The Scout Rangers, since its inception, has fought their battles wearing solid black military uniforms (sometimes tailored in the cut of the US Battle Dress Uniform). They also wear their black berets. This is said to pay homage to their mascot, the civet cat (Musang), and to their reputation to strike quickly in their operations, hence their motto of "We Strike". All their uniform insignias are embroidered and stitched in red.

But as paramilitary groups, security guards, police forces (such as the PNP SWAT teams), and even the Communist rebels also started to adopt black military uniforms, FSSR has adopted the Scout Ranger Distinctive Uniform (SRDU) in around 2009-2010, for the sole intention to help operators identify their comrades in battle. Later on, the SRDU was reserved only for drill and parade purposes. The SRDU uses a pixelated camouflage pattern akin to the US Army's Universal Camouflage Pattern (UCP), albeit using a black-grey-white color scheme.

In the present time, Scout Rangers prefer to fight their battles using surplus US Woodland BDUs, the vintage DPM-derived AFP Battle Dress Attire (BDA), and the currently issued Philippine Army Pattern (PHILARPAT) BDUs.
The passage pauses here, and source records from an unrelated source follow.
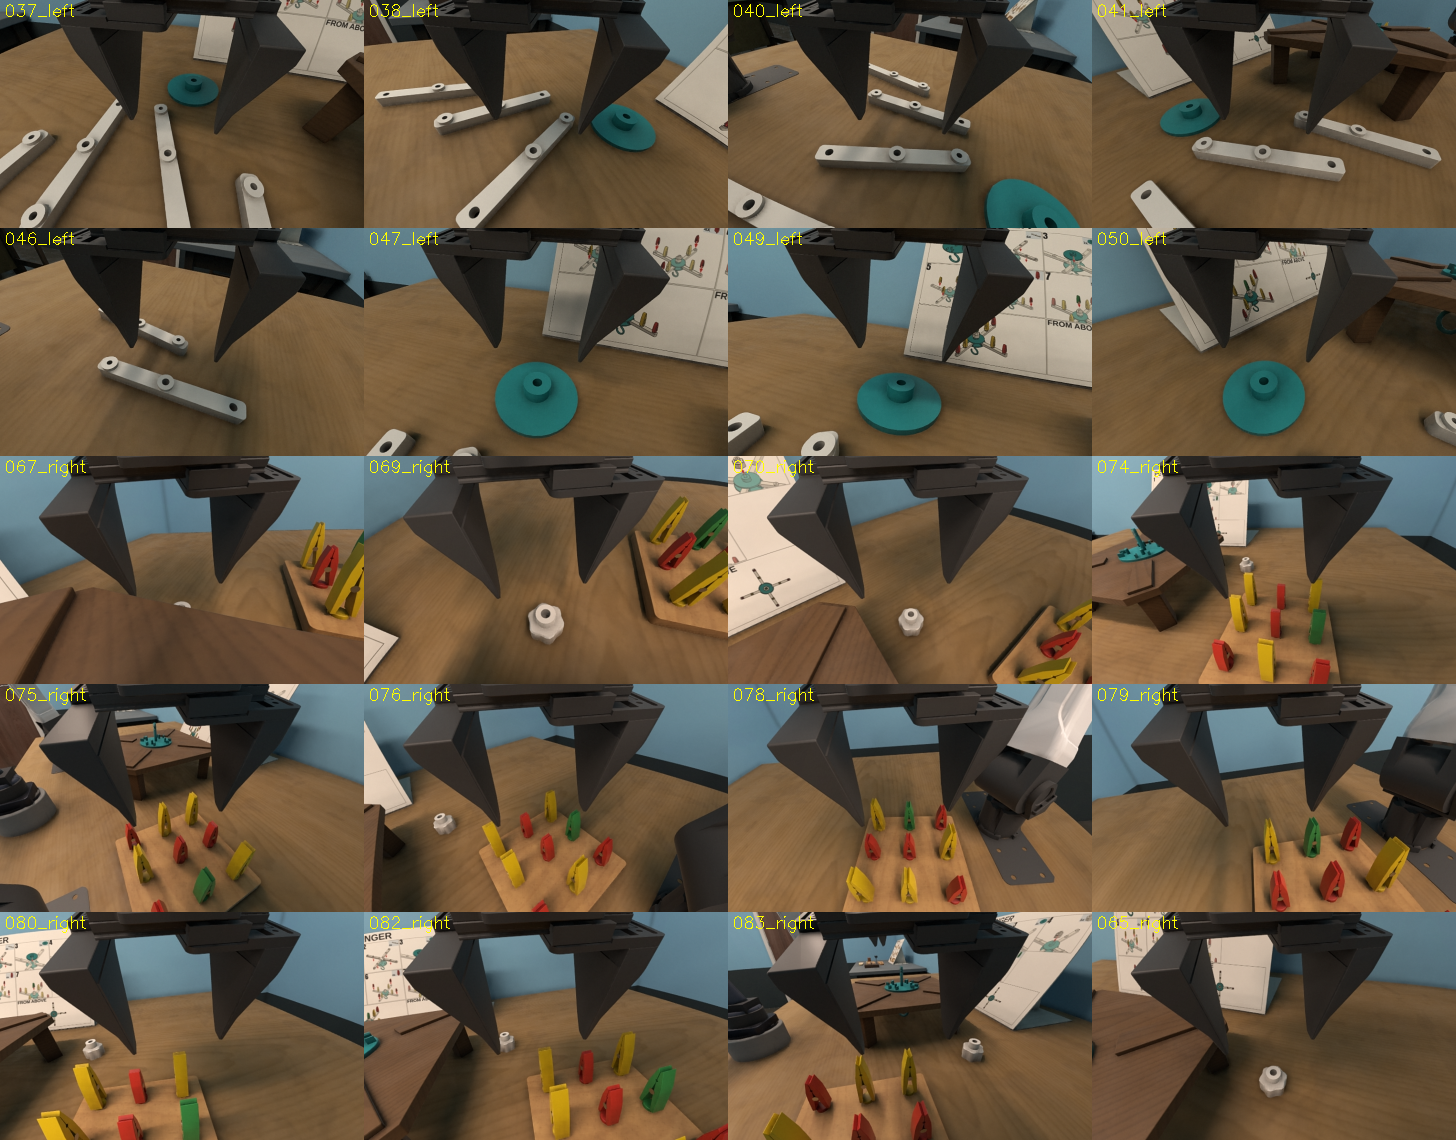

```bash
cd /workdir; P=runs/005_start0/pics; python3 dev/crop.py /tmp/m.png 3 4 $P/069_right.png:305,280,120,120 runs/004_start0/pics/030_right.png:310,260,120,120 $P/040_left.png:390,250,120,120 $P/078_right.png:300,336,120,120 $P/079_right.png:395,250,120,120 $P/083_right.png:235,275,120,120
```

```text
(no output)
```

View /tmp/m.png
== Collaboration with foreign SOFs==
During the Cold War, the FSRR provided training for prospective commandos of the Royal Laotian Army. They have also trained constantly with US special forces and the Australian SASR.

In November 2021, the Scout Rangers have conducted joint training with Kopassus operators.

In 2024 and 2025, the FSRR participated in exercises alongside the SFR(A) with Cambodian special forces units.